Gani Jakupi: Je suis né dans les montagnes du Nord du Kosovo. J’ai grandi et fait mes études au Kosovo. Je suis ingénieur en électronique et télécommunications ; malheureusement, je ne suis jamais parvenu à mettre en pratique mes connaissance, car mon diplôme n’était pas reconnu en France, et moi je n’avais pas les moyens pour reprendre les études. Je ne me rappelle plus de l’année exacte où je suis parti à l’étranger pour la première fois, mais en tout cas, en 1978 je sillonnais déjà l’Europe occidentale avec un sac à dos.

Albinfo.ch:  Selon Wikipédia, vous avez publié votre première BD à 13 ans. Comment avez-vous commencé?

Gani Jakupi: Au départ, je publiais des poésies. J’ai toujours dessiné, et je me rappelle qu’à huit ans, pendant une maladie, comme on me laissait rien faire, j’ai pris du papier et j’ai fait une page de BD. Effectivement, à treize ans, j’ai réalisé une petite histoire de trois pages, publiée par un magazine d’enfants. J’ai enchaîné la collaboration avec la presse régionale, ensuite celle des autres république de l’ex-Yougoslavie.

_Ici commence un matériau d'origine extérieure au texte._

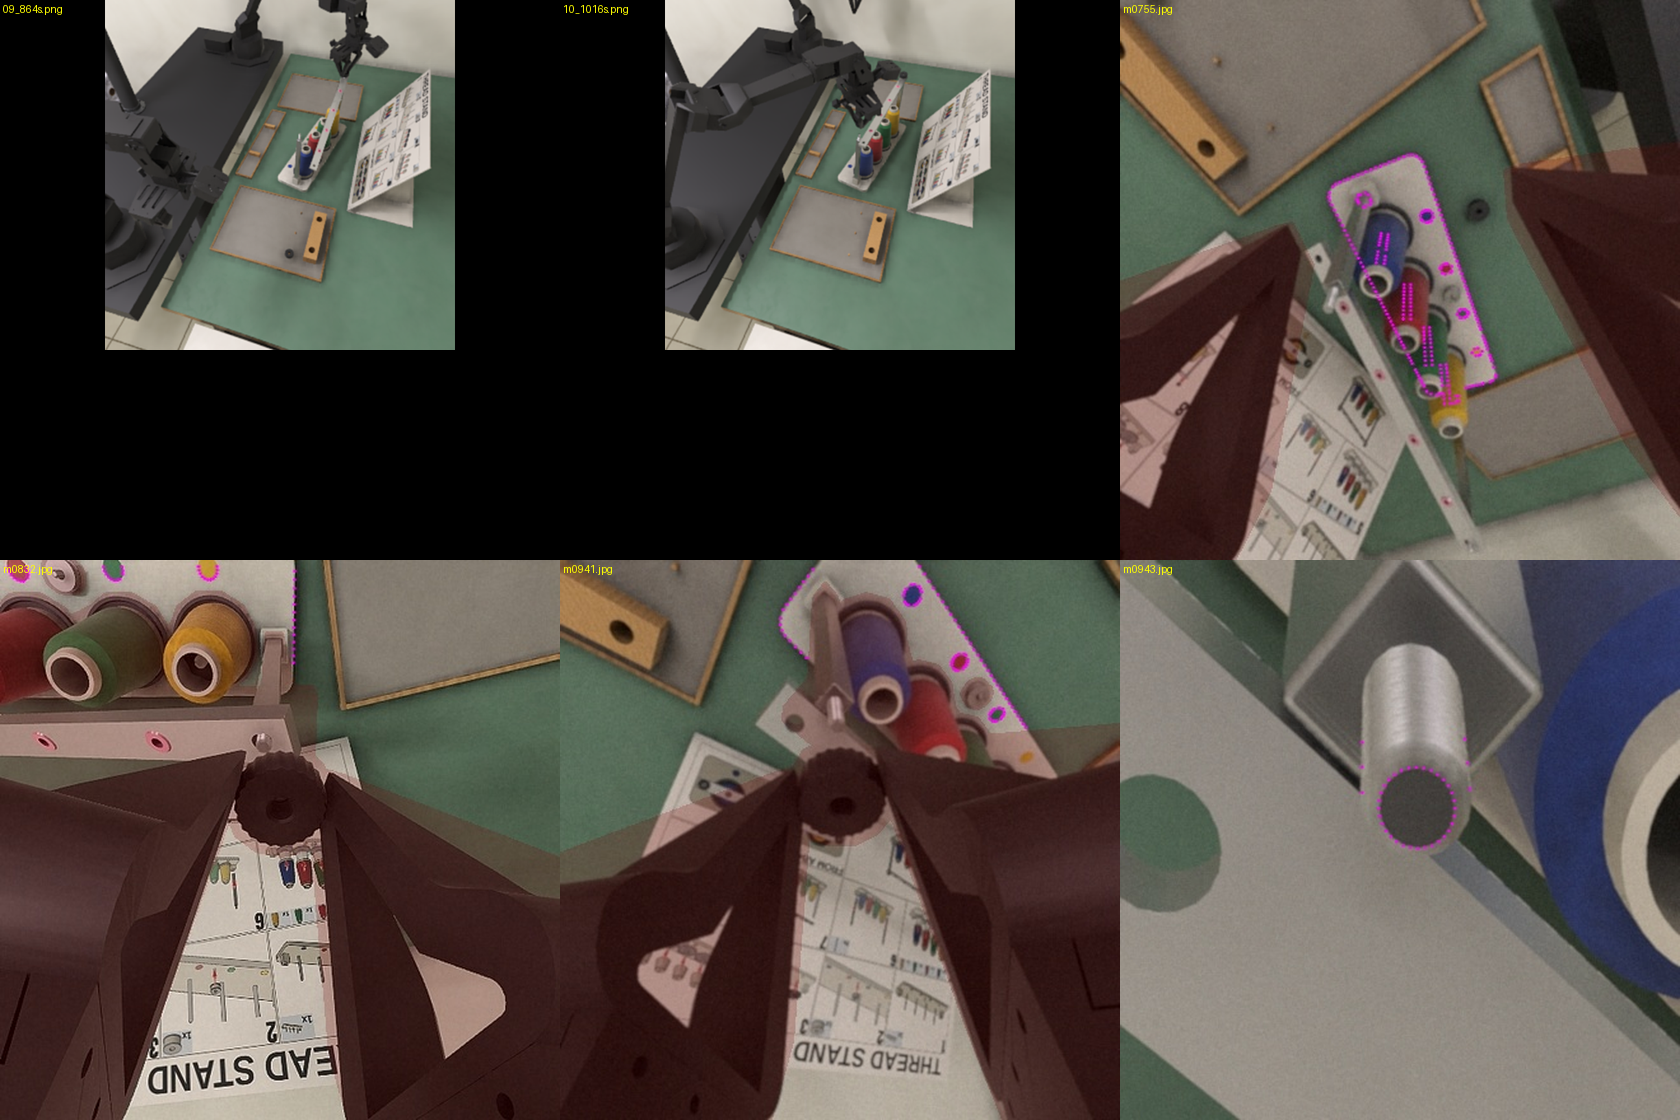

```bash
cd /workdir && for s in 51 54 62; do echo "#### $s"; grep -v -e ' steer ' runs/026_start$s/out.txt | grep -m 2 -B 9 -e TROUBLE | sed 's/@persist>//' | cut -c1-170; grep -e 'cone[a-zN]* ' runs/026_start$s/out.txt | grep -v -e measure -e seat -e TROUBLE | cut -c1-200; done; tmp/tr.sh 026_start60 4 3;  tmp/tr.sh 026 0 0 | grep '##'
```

Albinfo.ch:  Ensuite, vous êtes parti à l’étranger?

Gani Jakupi: J’étais bien naïf: je me suis rendu à Paris avec six dessins sous le bras! Et au lieu d’aborder des petites journaux, je suis allé directement à “Jour de France”, “Figaro”, France Soir”, et je ne me rappelle plus où encore! Ils devaient trouver ça amusant, sympathique même, car on me donna des conseils et on me redirigea vers des publications plus modestes. Durant quelques années, j’ai fait du dessin de presse, avant de m’introduire graduellement dans le monde de la BD. J’ai débuté dans des fanzines, en collaborant avec un scénariste. Ça m’a surtout permis d’apprendre les ficelles du métier, et de proposer un projet de série avec Hugues Labiano au dessin.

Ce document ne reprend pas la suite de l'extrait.